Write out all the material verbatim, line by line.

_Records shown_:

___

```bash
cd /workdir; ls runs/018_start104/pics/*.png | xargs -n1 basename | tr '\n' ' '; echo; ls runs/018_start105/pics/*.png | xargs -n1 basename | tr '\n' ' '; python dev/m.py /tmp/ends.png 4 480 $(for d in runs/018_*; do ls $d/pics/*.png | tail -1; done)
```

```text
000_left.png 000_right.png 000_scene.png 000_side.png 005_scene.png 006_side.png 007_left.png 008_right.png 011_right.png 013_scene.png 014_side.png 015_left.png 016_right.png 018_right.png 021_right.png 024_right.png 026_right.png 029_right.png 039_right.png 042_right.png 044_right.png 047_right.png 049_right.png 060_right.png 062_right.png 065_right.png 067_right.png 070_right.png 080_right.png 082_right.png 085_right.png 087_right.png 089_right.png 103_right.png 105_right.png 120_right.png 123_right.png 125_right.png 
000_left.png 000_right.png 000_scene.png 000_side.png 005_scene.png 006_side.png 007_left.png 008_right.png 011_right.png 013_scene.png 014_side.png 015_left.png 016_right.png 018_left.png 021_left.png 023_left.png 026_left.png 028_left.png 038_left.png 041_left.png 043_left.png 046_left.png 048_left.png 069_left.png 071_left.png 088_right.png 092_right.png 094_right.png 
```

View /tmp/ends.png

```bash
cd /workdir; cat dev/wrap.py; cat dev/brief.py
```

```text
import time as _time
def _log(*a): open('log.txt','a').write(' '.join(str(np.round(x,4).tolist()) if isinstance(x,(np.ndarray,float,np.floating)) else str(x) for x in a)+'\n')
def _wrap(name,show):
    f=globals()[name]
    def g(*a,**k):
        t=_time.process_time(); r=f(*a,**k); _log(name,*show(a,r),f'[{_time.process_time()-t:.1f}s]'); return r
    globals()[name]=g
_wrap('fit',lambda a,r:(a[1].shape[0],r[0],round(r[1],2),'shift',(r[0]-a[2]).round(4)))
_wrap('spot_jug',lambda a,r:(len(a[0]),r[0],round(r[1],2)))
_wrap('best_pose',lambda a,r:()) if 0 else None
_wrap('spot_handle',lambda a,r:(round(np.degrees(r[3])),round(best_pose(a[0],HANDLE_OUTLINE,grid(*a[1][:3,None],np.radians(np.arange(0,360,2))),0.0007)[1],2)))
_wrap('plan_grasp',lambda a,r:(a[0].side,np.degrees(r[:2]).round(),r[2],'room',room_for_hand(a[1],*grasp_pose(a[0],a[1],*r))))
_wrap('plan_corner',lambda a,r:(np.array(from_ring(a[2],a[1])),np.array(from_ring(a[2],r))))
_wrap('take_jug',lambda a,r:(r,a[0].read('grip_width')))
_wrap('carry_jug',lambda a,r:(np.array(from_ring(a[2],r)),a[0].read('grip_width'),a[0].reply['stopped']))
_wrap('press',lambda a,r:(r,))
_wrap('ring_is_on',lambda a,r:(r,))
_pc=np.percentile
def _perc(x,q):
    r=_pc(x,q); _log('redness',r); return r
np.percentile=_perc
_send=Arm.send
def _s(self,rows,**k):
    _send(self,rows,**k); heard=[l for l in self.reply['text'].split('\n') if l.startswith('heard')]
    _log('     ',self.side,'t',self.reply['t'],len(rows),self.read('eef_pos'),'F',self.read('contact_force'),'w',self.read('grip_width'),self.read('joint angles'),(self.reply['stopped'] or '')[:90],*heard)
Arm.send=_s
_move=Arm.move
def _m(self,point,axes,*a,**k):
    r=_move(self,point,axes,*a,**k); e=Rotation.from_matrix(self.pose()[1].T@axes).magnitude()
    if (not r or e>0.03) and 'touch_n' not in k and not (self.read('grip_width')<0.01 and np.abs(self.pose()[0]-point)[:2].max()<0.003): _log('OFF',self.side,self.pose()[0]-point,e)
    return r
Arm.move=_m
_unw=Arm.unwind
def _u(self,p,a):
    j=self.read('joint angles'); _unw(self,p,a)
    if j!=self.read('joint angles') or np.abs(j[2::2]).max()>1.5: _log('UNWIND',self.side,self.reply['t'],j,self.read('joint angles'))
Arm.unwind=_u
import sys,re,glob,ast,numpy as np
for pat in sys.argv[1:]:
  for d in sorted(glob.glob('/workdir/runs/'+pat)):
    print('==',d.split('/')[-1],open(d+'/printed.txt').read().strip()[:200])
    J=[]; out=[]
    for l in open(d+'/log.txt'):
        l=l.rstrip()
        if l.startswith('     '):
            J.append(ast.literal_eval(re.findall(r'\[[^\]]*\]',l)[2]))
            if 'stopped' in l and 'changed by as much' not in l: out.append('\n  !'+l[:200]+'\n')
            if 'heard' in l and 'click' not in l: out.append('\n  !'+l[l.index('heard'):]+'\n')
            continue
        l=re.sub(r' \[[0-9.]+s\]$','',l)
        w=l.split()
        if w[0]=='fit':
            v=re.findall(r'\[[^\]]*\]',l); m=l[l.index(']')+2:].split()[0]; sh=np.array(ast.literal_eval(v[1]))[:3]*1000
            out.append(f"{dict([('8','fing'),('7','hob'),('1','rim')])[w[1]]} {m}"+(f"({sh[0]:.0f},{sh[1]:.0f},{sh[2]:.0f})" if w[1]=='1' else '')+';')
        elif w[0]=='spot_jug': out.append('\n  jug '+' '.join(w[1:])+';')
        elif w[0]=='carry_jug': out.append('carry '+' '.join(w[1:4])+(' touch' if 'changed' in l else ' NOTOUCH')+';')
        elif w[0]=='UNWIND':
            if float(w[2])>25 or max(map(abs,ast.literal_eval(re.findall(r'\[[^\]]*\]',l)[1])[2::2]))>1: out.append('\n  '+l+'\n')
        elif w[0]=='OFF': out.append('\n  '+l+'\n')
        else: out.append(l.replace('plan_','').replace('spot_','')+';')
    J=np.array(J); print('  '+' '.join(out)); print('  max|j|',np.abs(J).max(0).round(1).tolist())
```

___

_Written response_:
```bash
cd /workdir; ls runs/018_start104/pics/*.png | xargs -n1 basename | tr '\n' ' '; echo; ls runs/018_start105/pics/*.png | xargs -n1 basename | tr '\n' ' '; python dev/m.py /tmp/ends.png 4 480 $(for d in runs/018_*; do ls $d/pics/*.png | tail -1; done)
```

```text
000_left.png 000_right.png 000_scene.png 000_side.png 005_scene.png 006_side.png 007_left.png 008_right.png 011_right.png 013_scene.png 014_side.png 015_left.png 016_right.png 018_right.png 021_right.png 024_right.png 026_right.png 029_right.png 039_right.png 042_right.png 044_right.png 047_right.png 049_right.png 060_right.png 062_right.png 065_right.png 067_right.png 070_right.png 080_right.png 082_right.png 085_right.png 087_right.png 089_right.png 103_right.png 105_right.png 120_right.png 123_right.png 125_right.png 
000_left.png 000_right.png 000_scene.png 000_side.png 005_scene.png 006_side.png 007_left.png 008_right.png 011_right.png 013_scene.png 014_side.png 015_left.png 016_right.png 018_left.png 021_left.png 023_left.png 026_left.png 028_left.png 038_left.png 041_left.png 043_left.png 046_left.png 048_left.png 069_left.png 071_left.png 088_right.png 092_right.png 094_right.png 
```

View /tmp/ends.png

```bash
cd /workdir; cat dev/wrap.py; cat dev/brief.py
```

```text
import time as _time
def _log(*a): open('log.txt','a').write(' '.join(str(np.round(x,4).tolist()) if isinstance(x,(np.ndarray,float,np.floating)) else str(x) for x in a)+'\n')
def _wrap(name,show):
    f=globals()[name]
    def g(*a,**k):
        t=_time.process_time(); r=f(*a,**k); _log(name,*show(a,r),f'[{_time.process_time()-t:.1f}s]'); return r
    globals()[name]=g
_wrap('fit',lambda a,r:(a[1].shape[0],r[0],round(r[1],2),'shift',(r[0]-a[2]).round(4)))
_wrap('spot_jug',lambda a,r:(len(a[0]),r[0],round(r[1],2)))
_wrap('best_pose',lambda a,r:()) if 0 else None
_wrap('spot_handle',lambda a,r:(round(np.degrees(r[3])),round(best_pose(a[0],HANDLE_OUTLINE,grid(*a[1][:3,None],np.radians(np.arange(0,360,2))),0.0007)[1],2)))
_wrap('plan_grasp',lambda a,r:(a[0].side,np.degrees(r[:2]).round(),r[2],'room',room_for_hand(a[1],*grasp_pose(a[0],a[1],*r))))
_wrap('plan_corner',lambda a,r:(np.array(from_ring(a[2],a[1])),np.array(from_ring(a[2],r))))
_wrap('take_jug',lambda a,r:(r,a[0].read('grip_width')))
_wrap('carry_jug',lambda a,r:(np.array(from_ring(a[2],r)),a[0].read('grip_width'),a[0].reply['stopped']))
_wrap('press',lambda a,r:(r,))
_wrap('ring_is_on',lambda a,r:(r,))
_pc=np.percentile
def _perc(x,q):
    r=_pc(x,q); _log('redness',r); return r
np.percentile=_perc
_send=Arm.send
def _s(self,rows,**k):
    _send(self,rows,**k); heard=[l for l in self.reply['text'].split('\n') if l.startswith('heard')]
    _log('     ',self.side,'t',self.reply['t'],len(rows),self.read('eef_pos'),'F',self.read('contact_force'),'w',self.read('grip_width'),self.read('joint angles'),(self.reply['stopped'] or '')[:90],*heard)
Arm.send=_s
_move=Arm.move
def _m(self,point,axes,*a,**k):
    r=_move(self,point,axes,*a,**k); e=Rotation.from_matrix(self.pose()[1].T@axes).magnitude()
    if (not r or e>0.03) and 'touch_n' not in k and not (self.read('grip_width')<0.01 and np.abs(self.pose()[0]-point)[:2].max()<0.003): _log('OFF',self.side,self.pose()[0]-point,e)
    return r
Arm.move=_m
_unw=Arm.unwind
def _u(self,p,a):
    j=self.read('joint angles'); _unw(self,p,a)
    if j!=self.read('joint angles') or np.abs(j[2::2]).max()>1.5: _log('UNWIND',self.side,self.reply['t'],j,self.read('joint angles'))
Arm.unwind=_u
import sys,re,glob,ast,numpy as np
for pat in sys.argv[1:]:
  for d in sorted(glob.glob('/workdir/runs/'+pat)):
    print('==',d.split('/')[-1],open(d+'/printed.txt').read().strip()[:200])
    J=[]; out=[]
    for l in open(d+'/log.txt'):
        l=l.rstrip()
        if l.startswith('     '):
            J.append(ast.literal_eval(re.findall(r'\[[^\]]*\]',l)[2]))
            if 'stopped' in l and 'changed by as much' not in l: out.append('\n  !'+l[:200]+'\n')
            if 'heard' in l and 'click' not in l: out.append('\n  !'+l[l.index('heard'):]+'\n')
            continue
        l=re.sub(r' \[[0-9.]+s\]$','',l)
        w=l.split()
        if w[0]=='fit':
            v=re.findall(r'\[[^\]]*\]',l); m=l[l.index(']')+2:].split()[0]; sh=np.array(ast.literal_eval(v[1]))[:3]*1000
            out.append(f"{dict([('8','fing'),('7','hob'),('1','rim')])[w[1]]} {m}"+(f"({sh[0]:.0f},{sh[1]:.0f},{sh[2]:.0f})" if w[1]=='1' else '')+';')
        elif w[0]=='spot_jug': out.append('\n  jug '+' '.join(w[1:])+';')
        elif w[0]=='carry_jug': out.append('carry '+' '.join(w[1:4])+(' touch' if 'changed' in l else ' NOTOUCH')+';')
        elif w[0]=='UNWIND':
            if float(w[2])>25 or max(map(abs,ast.literal_eval(re.findall(r'\[[^\]]*\]',l)[1])[2::2]))>1: out.append('\n  '+l+'\n')
        elif w[0]=='OFF': out.append('\n  '+l+'\n')
        else: out.append(l.replace('plan_','').replace('spot_','')+';')
    J=np.array(J); print('  '+' '.join(out)); print('  max|j|',np.abs(J).max(0).round(1).tolist())
```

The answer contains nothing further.